Wednesday, December 30, 2009

goodbye 2009. thanks for many things...



i'm saying adios. au revoir. slán leat. arrivederci. all hail to 2009. wish i could say i'm sad you're leaving. however, i can't. what i can say is that i'm glad you came.

this year started off wonderfully. i was with a man that i loved, had my children around me. life was. happy.sad.joyful.dramatic.traumatic. then the breakup came. my mother fell ill. i uprooted my children when i moved them 4 hours away from their school to go take care of my mother. their father & i have been separated for nearly 4 yrs now. but moving was still hard for them, as 4 hrs now also parted them from their father which they usually saw 6 days a wk. there are sooo many things that i can cry about. but i have been blessed with many things that i can laugh about.

so THANK YOU GOD for the many blessings of 2009...
(and just a few to be mentioned in no particular order)

*thank you for giving me the opportunity to make new memories for myself, my children & my mother. had she not gotten so sick, we wouldn't have moved to be with her. we'd be missing out.

*thank you for the breakup. this relationship taught me so many things. while i know NOW that it was too much too soon, i was given the chance to experience true love again. and while it came at the price of a beautiful friendship, and i'll forever miss it, i do know what i'm capable of feeling. and sharing.

*thank you for reuniting me with a different friend. this friend was given to me at the age of 18. And we've had a couple hiatus in our long tenure. But God, you keep putting this man back into my life for a reason. i'm open to those reasons, whatever those reasons are...whatever those reasons will be. i know if the situation had not changed in my life prior (the breakup) that this reconciliation would have not happened. i'm grateful for Your foresight. and for letting me appreciate the hindsight.

*thank you for the many new friendships that i've been blessed with. i'm saddened at the dissolution of some friendships & the strain of others, but i do know that i'm truly blessed with many new people in my life. and for the longevity of those friendships, some short term, some for the long haul. i'm grateful.

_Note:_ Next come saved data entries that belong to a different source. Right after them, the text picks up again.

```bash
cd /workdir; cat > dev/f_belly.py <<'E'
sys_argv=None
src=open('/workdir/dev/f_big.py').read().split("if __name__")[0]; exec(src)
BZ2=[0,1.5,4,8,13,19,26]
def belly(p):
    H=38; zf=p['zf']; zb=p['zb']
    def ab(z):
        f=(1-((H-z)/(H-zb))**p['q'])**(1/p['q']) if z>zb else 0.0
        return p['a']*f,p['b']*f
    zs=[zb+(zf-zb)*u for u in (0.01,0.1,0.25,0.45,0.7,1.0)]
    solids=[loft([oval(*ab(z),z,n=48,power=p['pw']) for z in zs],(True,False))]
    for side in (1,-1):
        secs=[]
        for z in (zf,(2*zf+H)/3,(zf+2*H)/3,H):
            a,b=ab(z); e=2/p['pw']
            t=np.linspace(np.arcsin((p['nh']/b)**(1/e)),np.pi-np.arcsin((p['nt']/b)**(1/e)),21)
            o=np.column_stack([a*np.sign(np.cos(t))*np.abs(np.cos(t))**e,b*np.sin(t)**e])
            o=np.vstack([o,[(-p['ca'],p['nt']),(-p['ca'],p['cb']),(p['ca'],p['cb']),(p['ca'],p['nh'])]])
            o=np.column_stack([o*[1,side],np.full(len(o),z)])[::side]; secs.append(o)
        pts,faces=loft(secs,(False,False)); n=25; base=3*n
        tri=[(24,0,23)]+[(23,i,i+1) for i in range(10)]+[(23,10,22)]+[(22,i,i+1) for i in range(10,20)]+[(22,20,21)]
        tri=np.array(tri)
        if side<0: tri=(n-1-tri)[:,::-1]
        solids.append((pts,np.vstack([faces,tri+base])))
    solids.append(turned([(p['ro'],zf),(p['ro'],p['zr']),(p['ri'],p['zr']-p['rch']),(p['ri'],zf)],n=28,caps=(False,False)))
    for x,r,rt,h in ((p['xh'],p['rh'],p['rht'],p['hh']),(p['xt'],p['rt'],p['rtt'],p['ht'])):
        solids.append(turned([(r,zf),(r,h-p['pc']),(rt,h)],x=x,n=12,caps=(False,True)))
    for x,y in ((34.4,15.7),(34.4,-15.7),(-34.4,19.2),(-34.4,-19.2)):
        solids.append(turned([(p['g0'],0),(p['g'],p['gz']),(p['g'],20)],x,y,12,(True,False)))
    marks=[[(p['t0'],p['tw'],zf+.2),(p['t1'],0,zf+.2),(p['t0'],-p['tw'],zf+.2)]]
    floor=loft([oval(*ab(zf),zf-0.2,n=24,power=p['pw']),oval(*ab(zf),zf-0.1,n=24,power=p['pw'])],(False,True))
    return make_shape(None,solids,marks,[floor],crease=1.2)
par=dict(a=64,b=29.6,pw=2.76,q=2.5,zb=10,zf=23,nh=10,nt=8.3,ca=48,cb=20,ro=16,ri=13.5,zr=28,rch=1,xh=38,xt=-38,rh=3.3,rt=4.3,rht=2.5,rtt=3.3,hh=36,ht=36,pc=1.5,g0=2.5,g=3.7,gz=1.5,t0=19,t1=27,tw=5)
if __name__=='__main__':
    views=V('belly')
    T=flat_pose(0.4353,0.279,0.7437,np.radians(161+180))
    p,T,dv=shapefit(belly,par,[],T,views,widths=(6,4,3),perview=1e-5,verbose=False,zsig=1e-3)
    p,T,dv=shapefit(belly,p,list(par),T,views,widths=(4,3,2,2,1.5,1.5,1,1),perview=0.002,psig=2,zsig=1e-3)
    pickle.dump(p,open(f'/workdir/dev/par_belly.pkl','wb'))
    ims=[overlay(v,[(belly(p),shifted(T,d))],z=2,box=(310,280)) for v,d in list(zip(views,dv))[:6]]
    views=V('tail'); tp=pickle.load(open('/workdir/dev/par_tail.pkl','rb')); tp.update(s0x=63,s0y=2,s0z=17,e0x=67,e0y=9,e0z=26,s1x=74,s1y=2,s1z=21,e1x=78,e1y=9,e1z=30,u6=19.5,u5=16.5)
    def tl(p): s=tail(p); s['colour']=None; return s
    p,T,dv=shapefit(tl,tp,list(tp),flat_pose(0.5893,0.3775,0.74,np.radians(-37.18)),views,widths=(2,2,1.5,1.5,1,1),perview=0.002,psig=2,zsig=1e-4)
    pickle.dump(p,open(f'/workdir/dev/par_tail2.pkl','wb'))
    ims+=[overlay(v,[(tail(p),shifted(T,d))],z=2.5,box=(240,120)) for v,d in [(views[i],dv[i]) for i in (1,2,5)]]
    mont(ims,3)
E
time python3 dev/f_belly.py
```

*thank you for strengthening my Faith. God, You've shown me Your Grace & Mercy. I know i'm no where near the perfect child, but i do try to be a good person. I believe that i'm rewarded greatly by the blessings bestowed upon me. i do hope that even tho i fall short of thanking You for each one...that my gratitude is seen in other ways.

so there we go. key things that i'm grateful that 2009 brought with it. i'm waving my lil hankie at its departure. 2009 definitely leaves me with some very bittersweet memories...but i'm anxious to see what rolls around next....

so hello, 2010. so nice to meet you. let's see what you've brought with you....

Sunday, December 20, 2009

25 things you'll prolly wish you never knew...


you can blame thank Worldofmomma for this...she's the one who tagged me. :)

last chance to turn back.....cuz here we go w/ the 25 THINGS YOU'LL PROLLY WISH YOU NEVER KNEW....


Q1) name someone famous you share a birthday with
A) well according to this site, i share a birthday with Anita Baker, Kirk Franklin, Eddie Van Halen & Paul Newman...yanno. just to name a few...

Q2) where was your first kiss?
A) hahah. this is a great memory for me. i was 7 or 8 years old & it was with my favorite summer buddy, Denny. he was an older man, just at 9 yo. he spent summers w/ his grandparents, who lived on the farm across the hills from us. he & his gramps had driven their old truck up our gravel road to visit. while his Gramps Brock & my daddy visited, Denny & i went about playing. we climbed the tree in the backyard. we were maybe 200 feet (on the ground of course) from our folks. i cant help but giggle as i reminisce about this...we were sitting about 5 feet off the ground, in the crook of a forked branch of the tree. i rememeber Denny whispered something to me. i didn't hear him initially, so when i leaned in to hear him as he repeated himself, he kissed me quickly right on my lips. i remember feeling my face heat up, my cheeks i know were red as strawberries. i screamed, "why did you have to do that?" as i shoved him from the branch to the ground. the big baby started crying & ran to his Gramps to be consoled. of course, then my daddy wanted to know what happened. i wasn't afraid to tell him either. my dad & Gramps stood there & laughed til they cried. as Denny still cried. LOL funnily enough, when he tried to kiss me again 4 yrs later, we weren't in that tree...and i certainly didn't ask him why he did that...OR shove him down. and yanno, to this day, i still do not know what that boy said to me that day in the tree...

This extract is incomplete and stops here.